We analyse the reduction. First of all, \(\textsf{Hyb}_0\) and \(\textsf{Hyb}_1\) have the same distribution on \(\textsf{pub}\), which is correctly simulated by \(\mathcal {B}\). Second, all \(\mathcal {B}\) answers all queries properly. The only difference between \(\textsf{Hyb}_1\) and \(\textsf{Hyb}_0\) is the distribution of the value \(\tilde{c}\).

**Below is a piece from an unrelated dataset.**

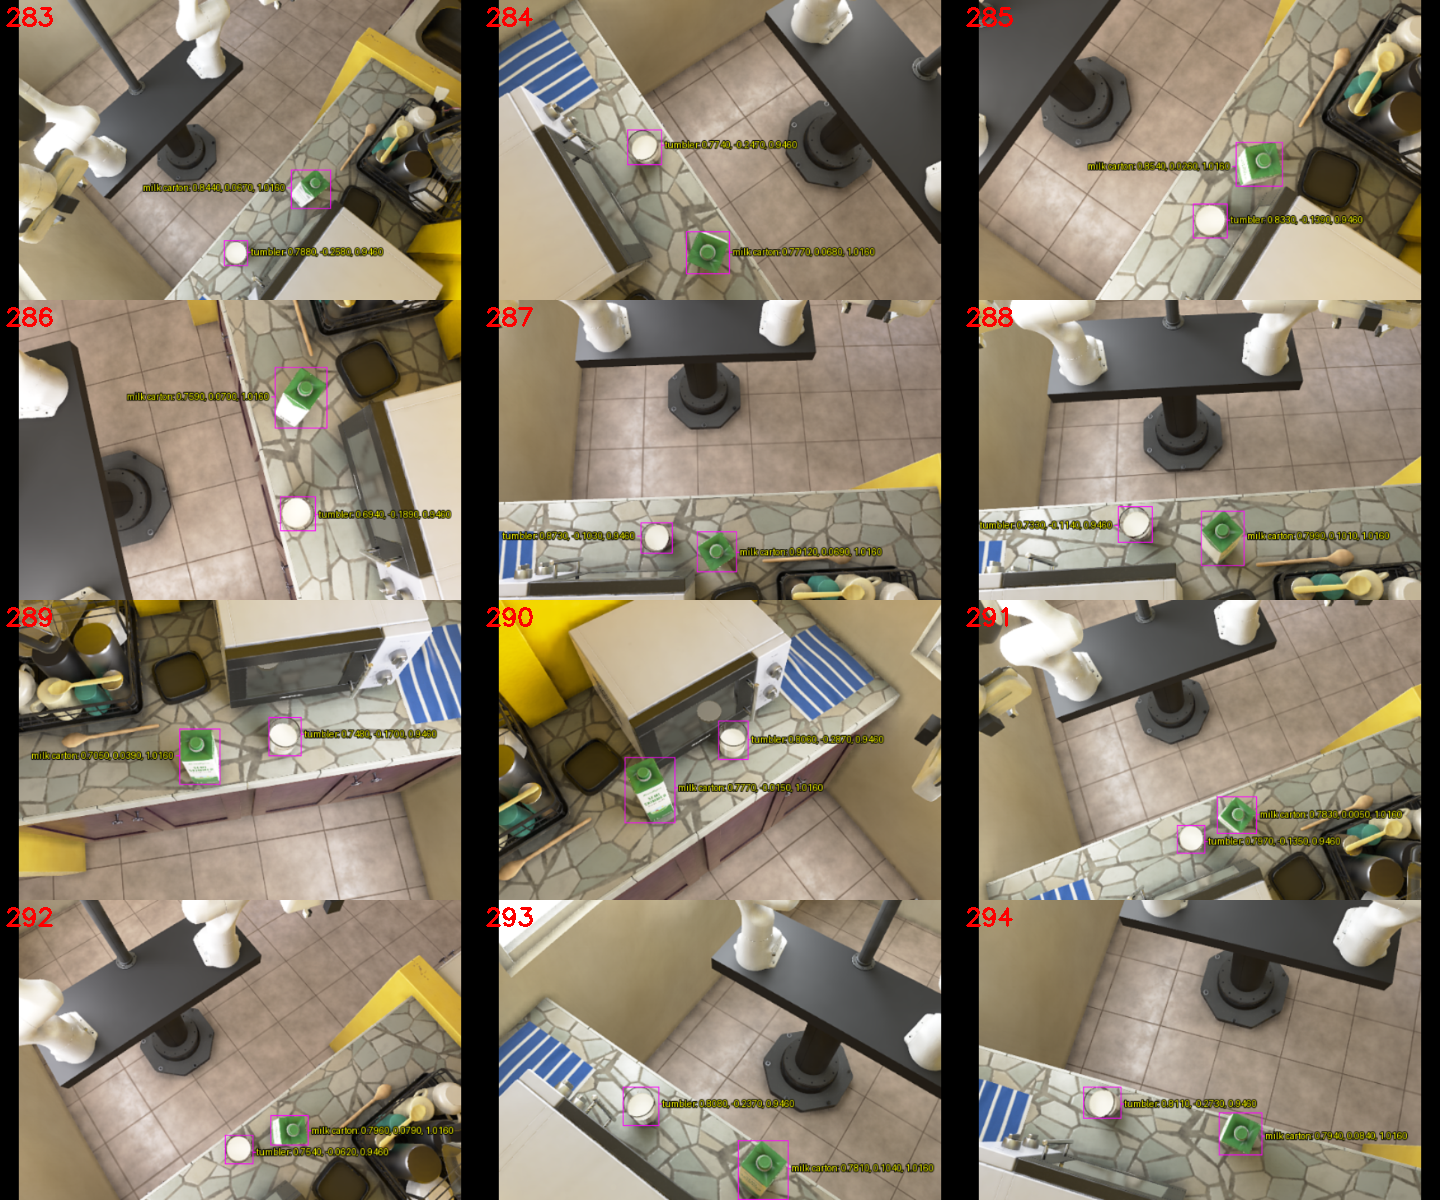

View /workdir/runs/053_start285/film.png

We can see that when the IBE challenger chose \(b=0\), i.e., the IBE challenge ciphertext \(\textsf{ct}^*\) is an encryption of \(\textsf{IBE}\) system, and \(\mathcal {B}\) simulates \(\textsf{Hyb}_0\). On the other hand, when the IBE challenger chose \(b=1\), \(\textsf{ct}^*\) is a random ciphertext, and \(\mathcal {B}\) simulates \(\textsf{Hyb}_1\). Let \(\mathcal {B}\textsf {Win}\) be the event that \(\mathcal {B}\)’s output equals to b. So,

$$\begin{aligned} \Pr [\mathcal {B}\textsf {Win}] & = \frac{1}{2}\left( \Pr [\mathcal {B}\textsf {Win}|b=1] + \Pr [\mathcal {B}\textsf {Win}|b=0]\right) \\ & = \frac{1}{2}\left( 1-\Pr [\mathcal {A}\rightarrow 0|b=1] + \Pr [\mathcal {A}\rightarrow 0|b=0]\right) \\ & = \frac{1}{2}\left( 1-\Pr [\textsf{Hyb}_1\Rightarrow 1] + \Pr [\textsf{Hyb}_0\Rightarrow 1] \right) \end{aligned}$$

which gives \(|\Pr [\textsf{Hyb}_0\Rightarrow 1] - \Pr [\textsf{Hyb}_0\Rightarrow 1] | \le 2\cdot \textsf{Adv}_{\textsf{IBE},\mathcal {A}}^{\textsf{indr}}(\lambda )\) and ends the proof.